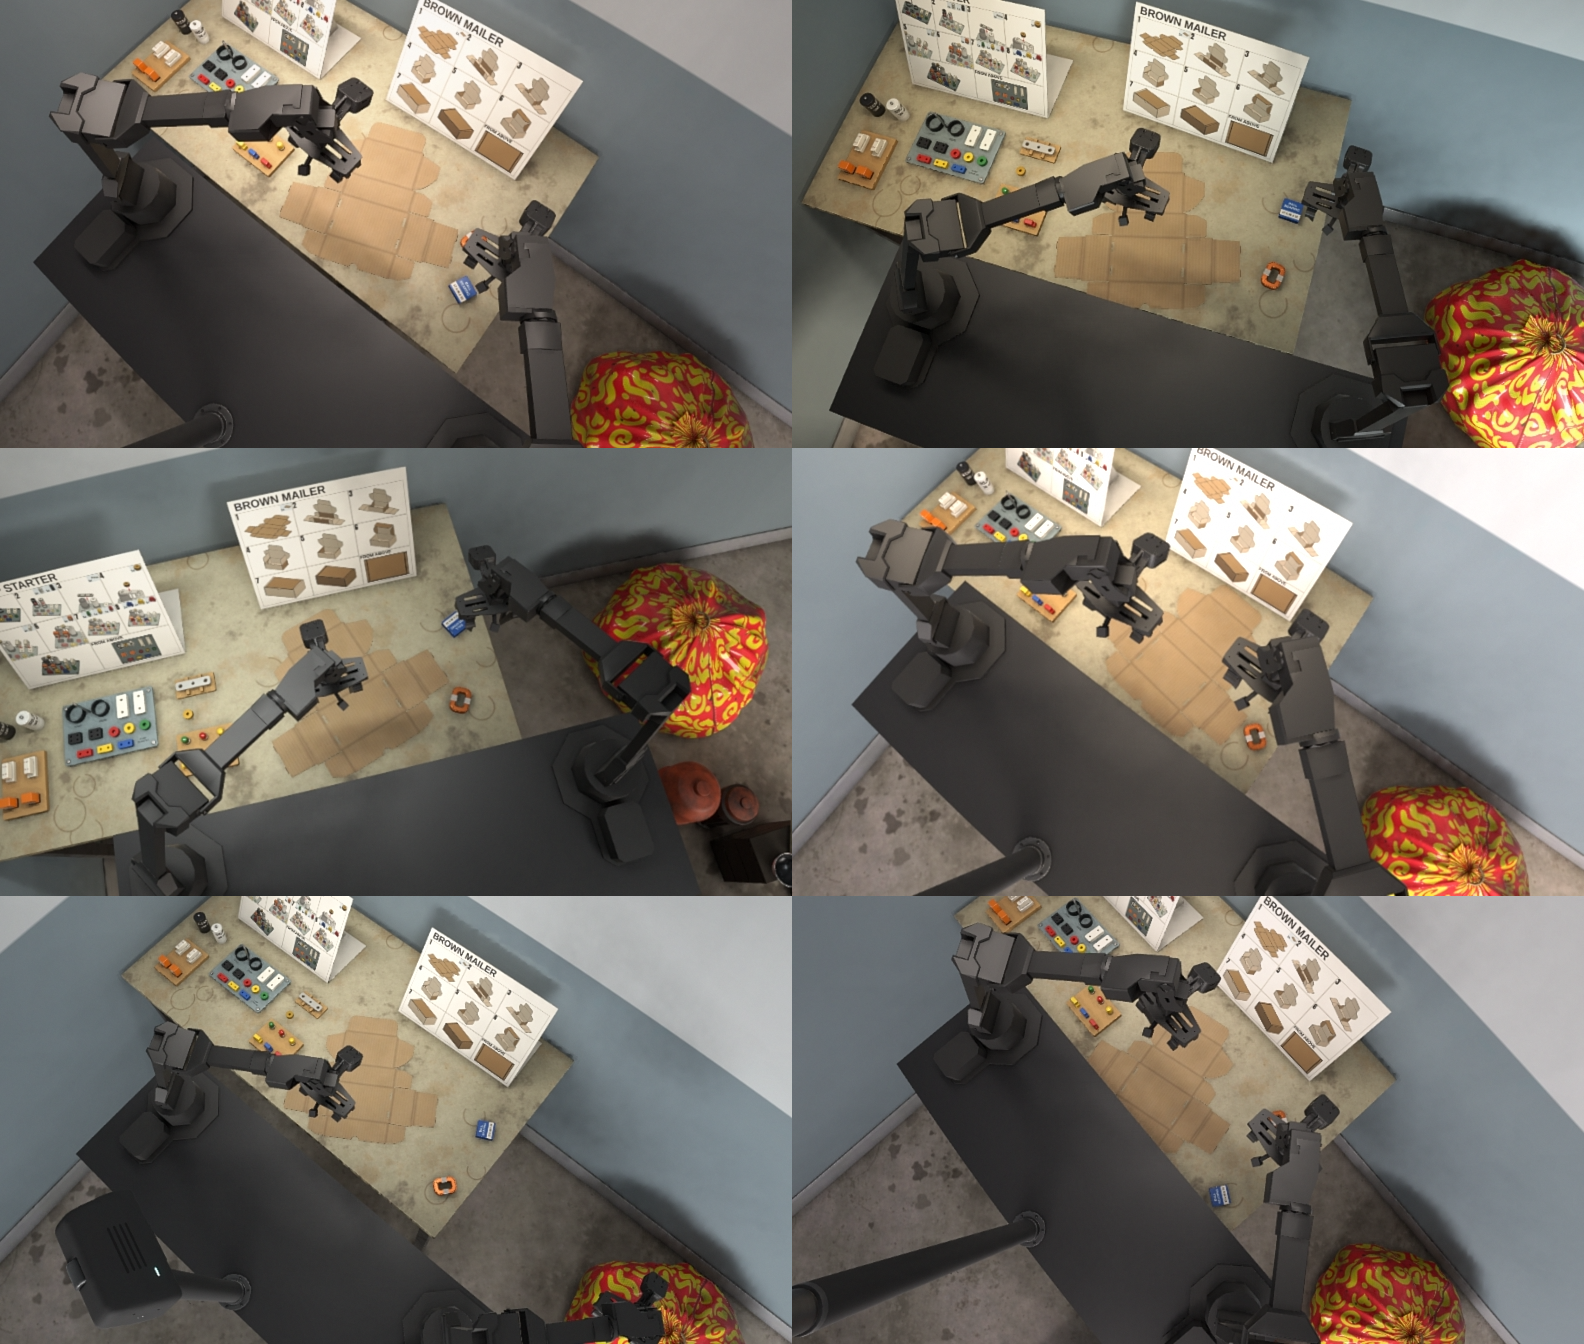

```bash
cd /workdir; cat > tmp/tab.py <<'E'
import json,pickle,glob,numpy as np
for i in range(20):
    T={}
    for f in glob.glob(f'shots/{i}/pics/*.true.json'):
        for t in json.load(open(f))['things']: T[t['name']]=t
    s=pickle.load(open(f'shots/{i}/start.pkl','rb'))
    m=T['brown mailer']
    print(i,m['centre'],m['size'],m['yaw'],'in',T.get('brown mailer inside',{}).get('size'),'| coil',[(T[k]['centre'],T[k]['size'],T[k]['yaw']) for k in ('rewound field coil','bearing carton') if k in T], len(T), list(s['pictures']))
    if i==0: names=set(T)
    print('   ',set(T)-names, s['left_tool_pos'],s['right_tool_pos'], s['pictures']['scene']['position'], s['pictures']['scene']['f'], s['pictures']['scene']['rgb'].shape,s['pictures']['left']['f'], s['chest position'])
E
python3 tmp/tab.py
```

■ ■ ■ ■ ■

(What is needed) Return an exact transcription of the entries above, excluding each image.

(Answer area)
```bash
cd /workdir; cat > tmp/tab.py <<'E'
import json,pickle,glob,numpy as np
for i in range(20):
    T={}
    for f in glob.glob(f'shots/{i}/pics/*.true.json'):
        for t in json.load(open(f))['things']: T[t['name']]=t
    s=pickle.load(open(f'shots/{i}/start.pkl','rb'))
    m=T['brown mailer']
    print(i,m['centre'],m['size'],m['yaw'],'in',T.get('brown mailer inside',{}).get('size'),'| coil',[(T[k]['centre'],T[k]['size'],T[k]['yaw']) for k in ('rewound field coil','bearing carton') if k in T], len(T), list(s['pictures']))
    if i==0: names=set(T)
    print('   ',set(T)-names, s['left_tool_pos'],s['right_tool_pos'], s['pictures']['scene']['position'], s['pictures']['scene']['f'], s['pictures']['scene']['rgb'].shape,s['pictures']['left']['f'], s['chest position'])
E
python3 tmp/tab.py
```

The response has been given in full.